A recent experiment revealed that MBA students who wrote short (300-500 words) posts and updated their sites several times per day saw ten times as many visitors as classmates who wrote “epic” content and updated once daily (or every other day). The short, bite-sized, “consumable” content performed significantly better at attracting visitors and keeping them coming back for more. They were actually reading and enjoying the content.

Shorter (aim for at least 300 words…anything less and you run the risk of Google penalizing you for “thin content”) posts allow for frequent updates, are easier to write, and are easier to read.

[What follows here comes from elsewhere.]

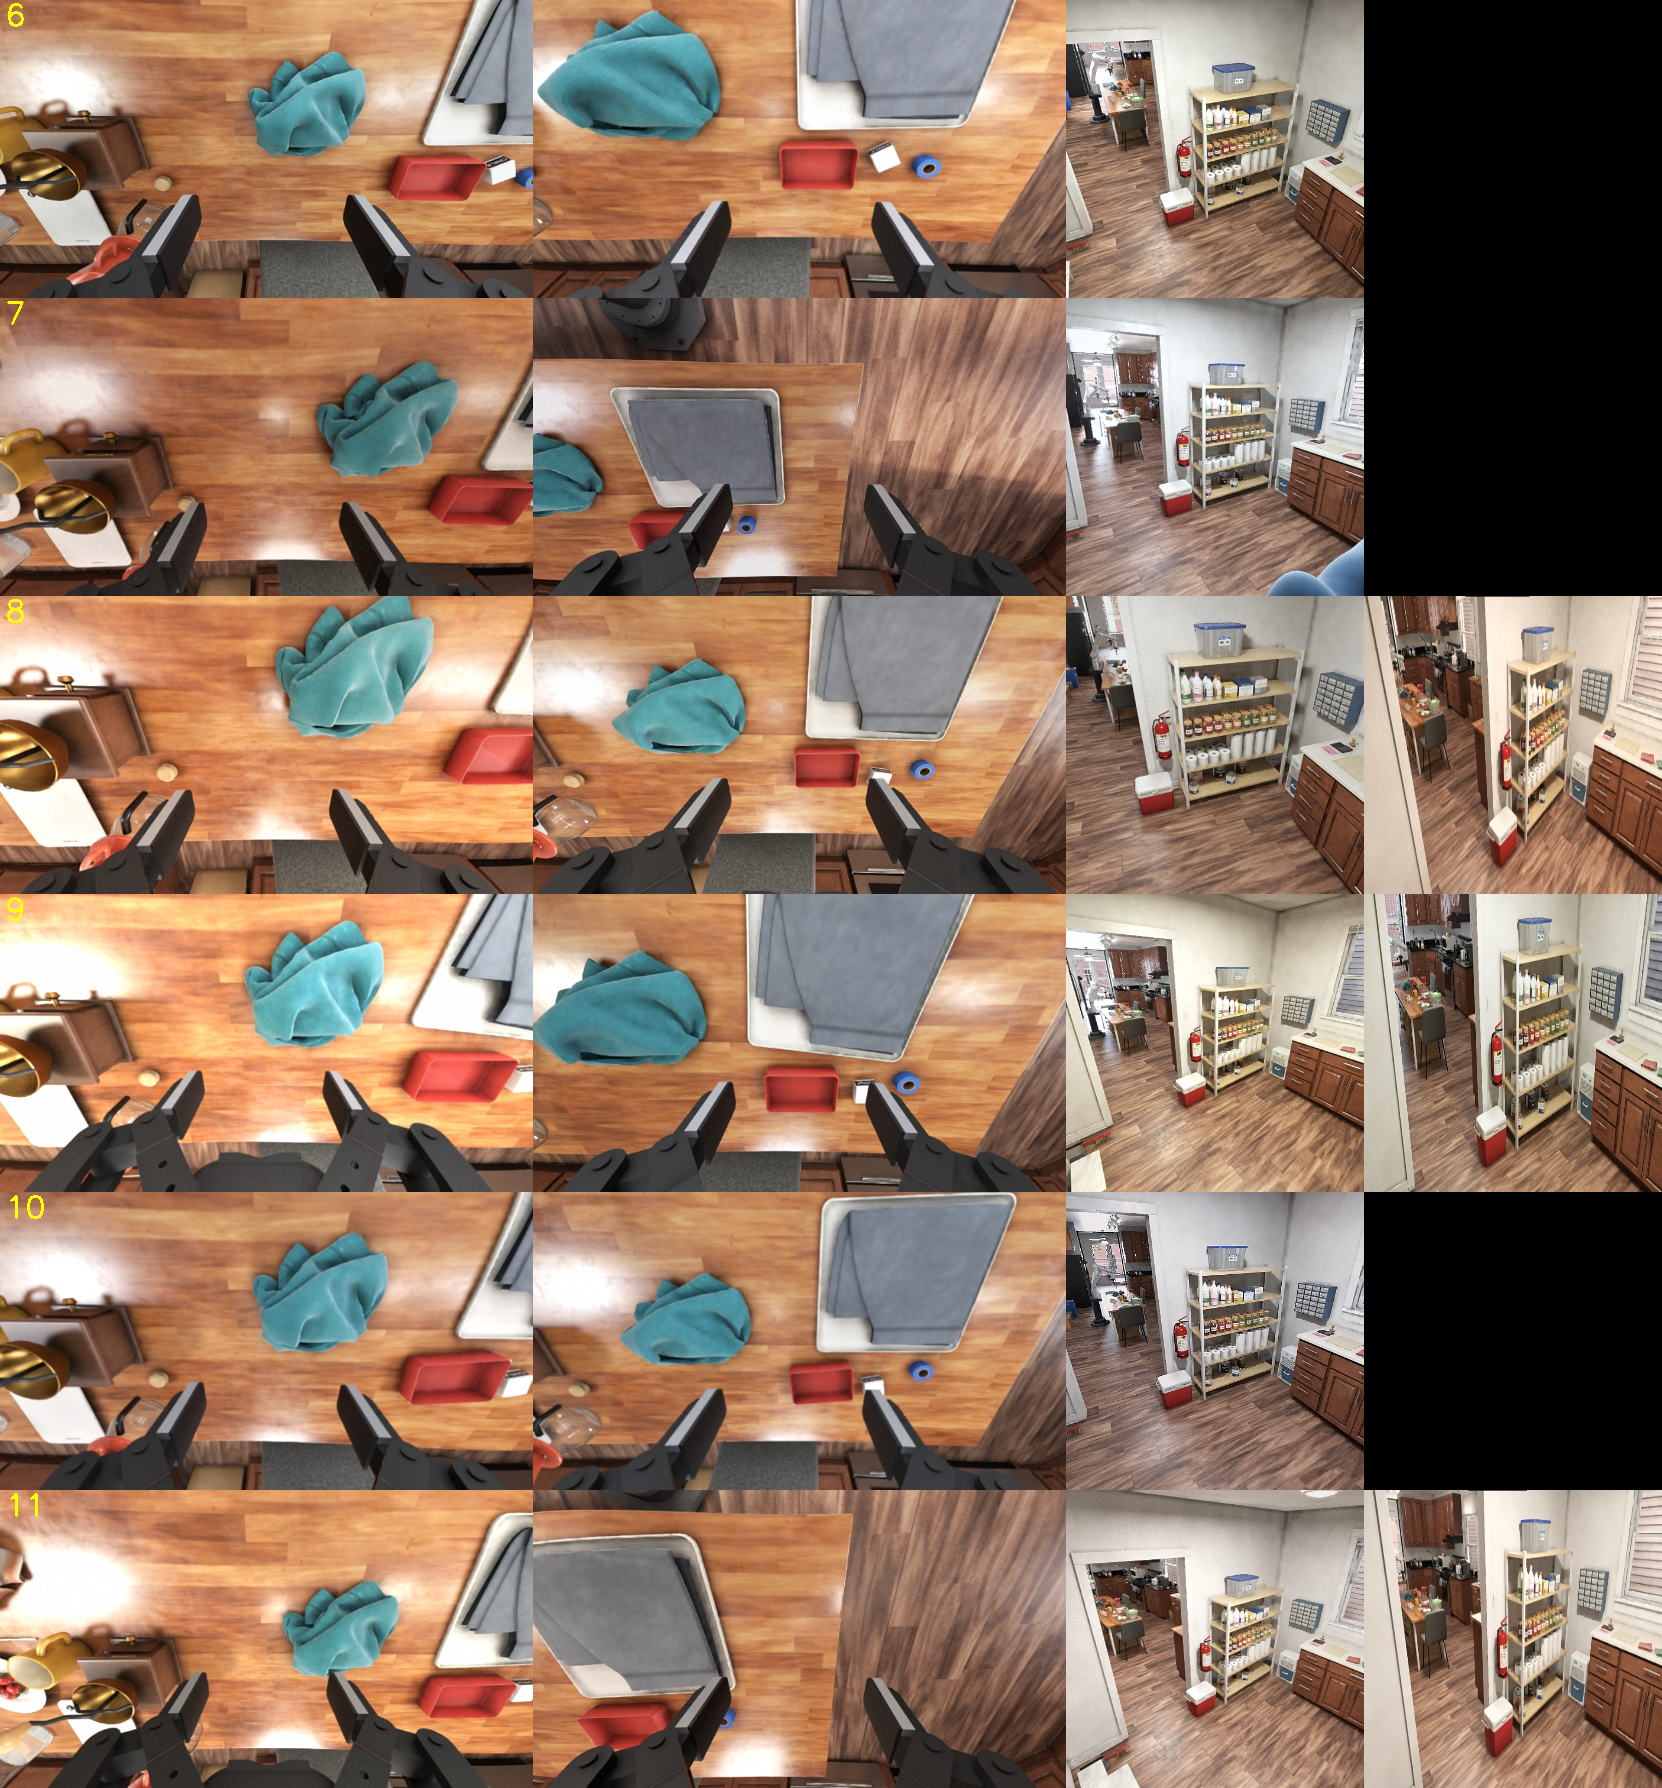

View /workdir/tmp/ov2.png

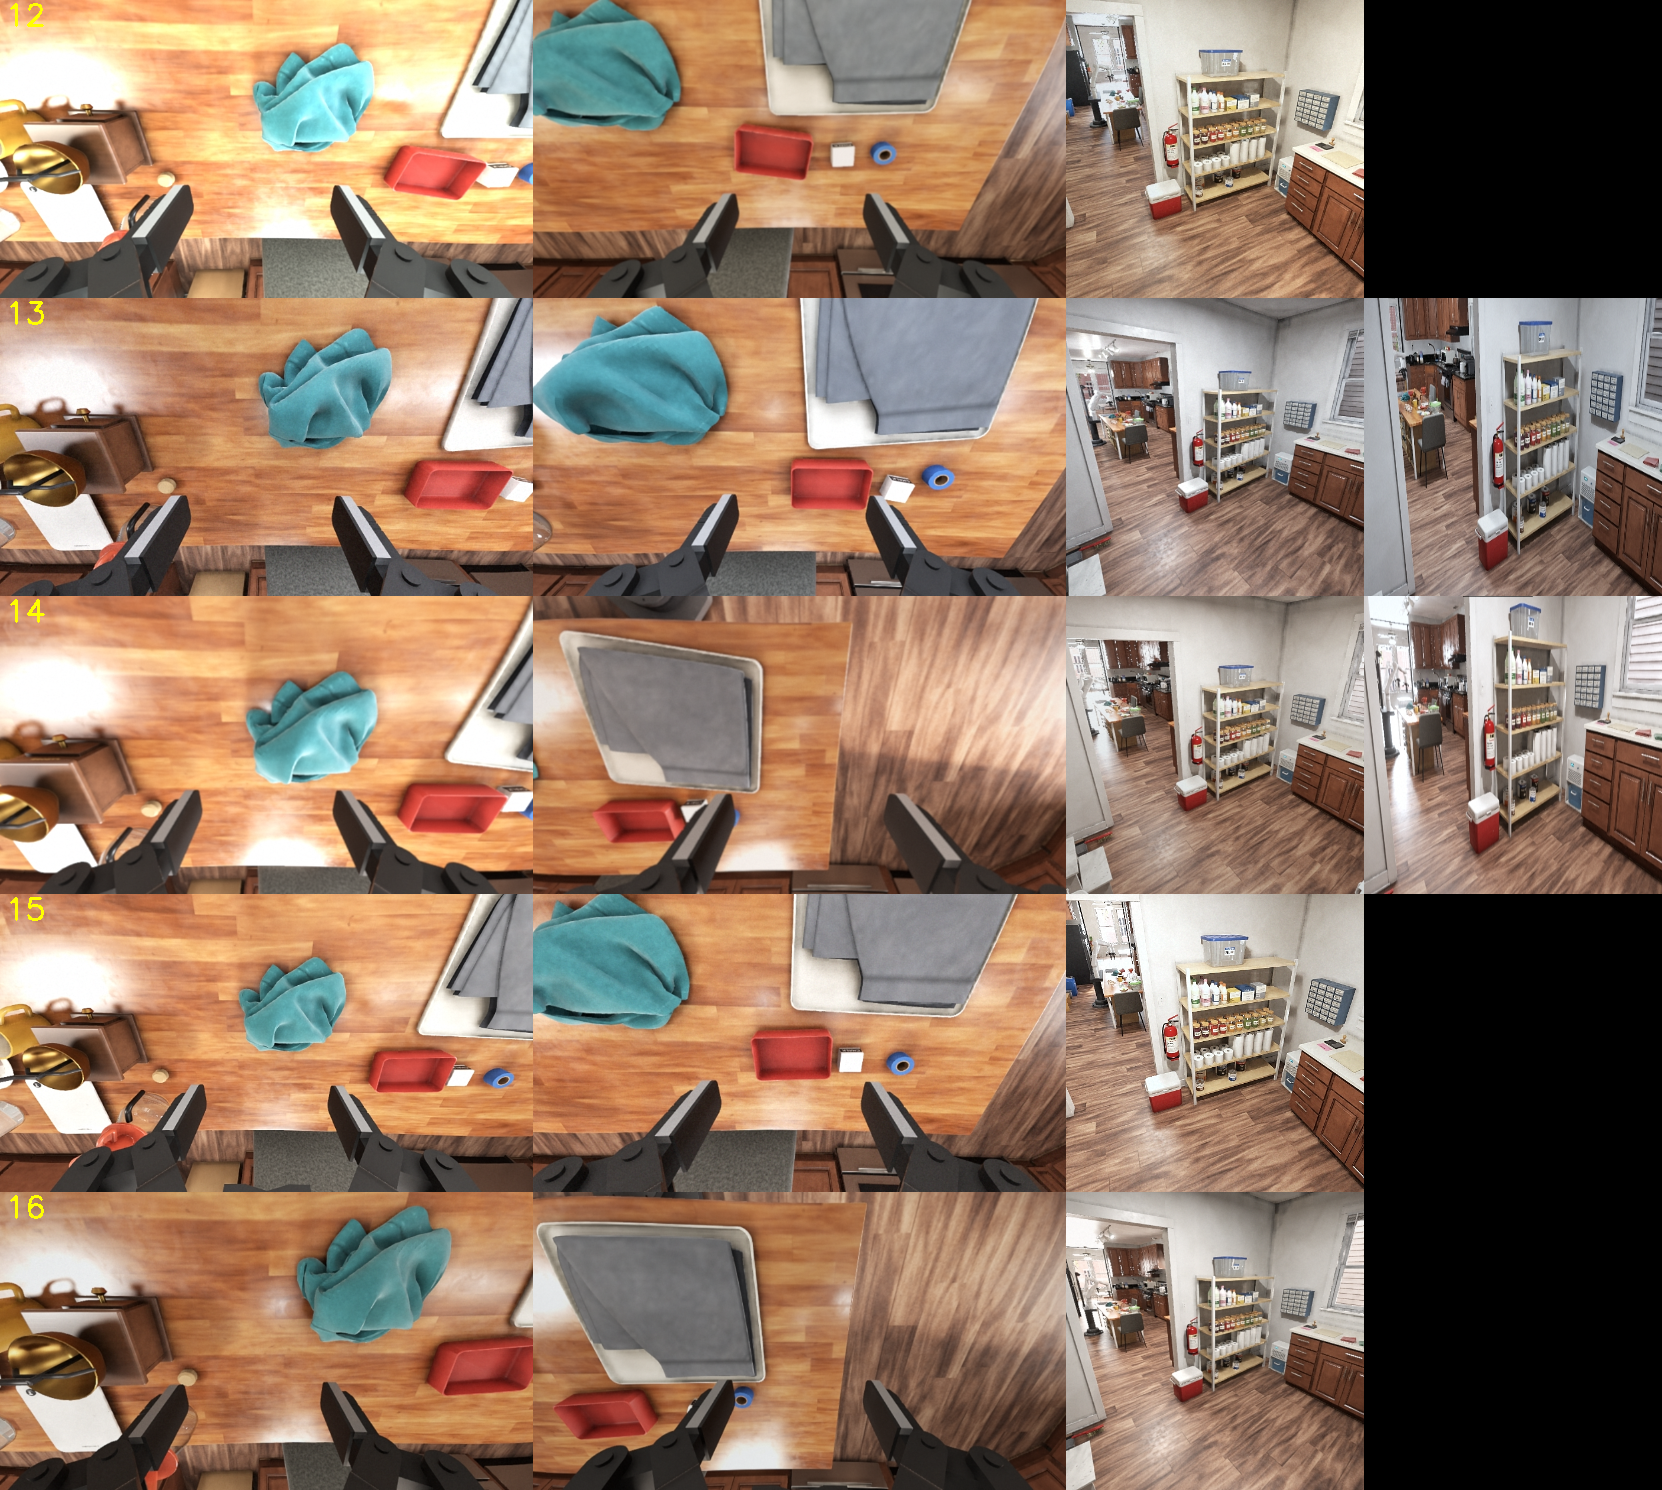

Winning over the search engines (and being favored by Google) is all well and good, but you do want to be read and appreciated by actually people, and not just the Googlebot.

And people, increasingly, want shorter posts. They want visuals to go along with it (one study found the best ratio to be one visual element – images, infographics, videos – for every 350 words).

And if you make the whole thing scannable – using sub-headings, bullet points, and bold print – include share buttons at the bottom or floating alongside, and include “tweetables” (easy to tweet sound bites from the text), you’ll likely see the engagement benefit of longer posts start to shrink.

The sweet spot, despite what everyone seems to believe, just might be the 300-750 word range.

Google loves longer (2000+) posts. People don’t. So, the question shouldn’t be “Which length is best?” but rather “Who are you writing for?”. Know that, and write accordingly.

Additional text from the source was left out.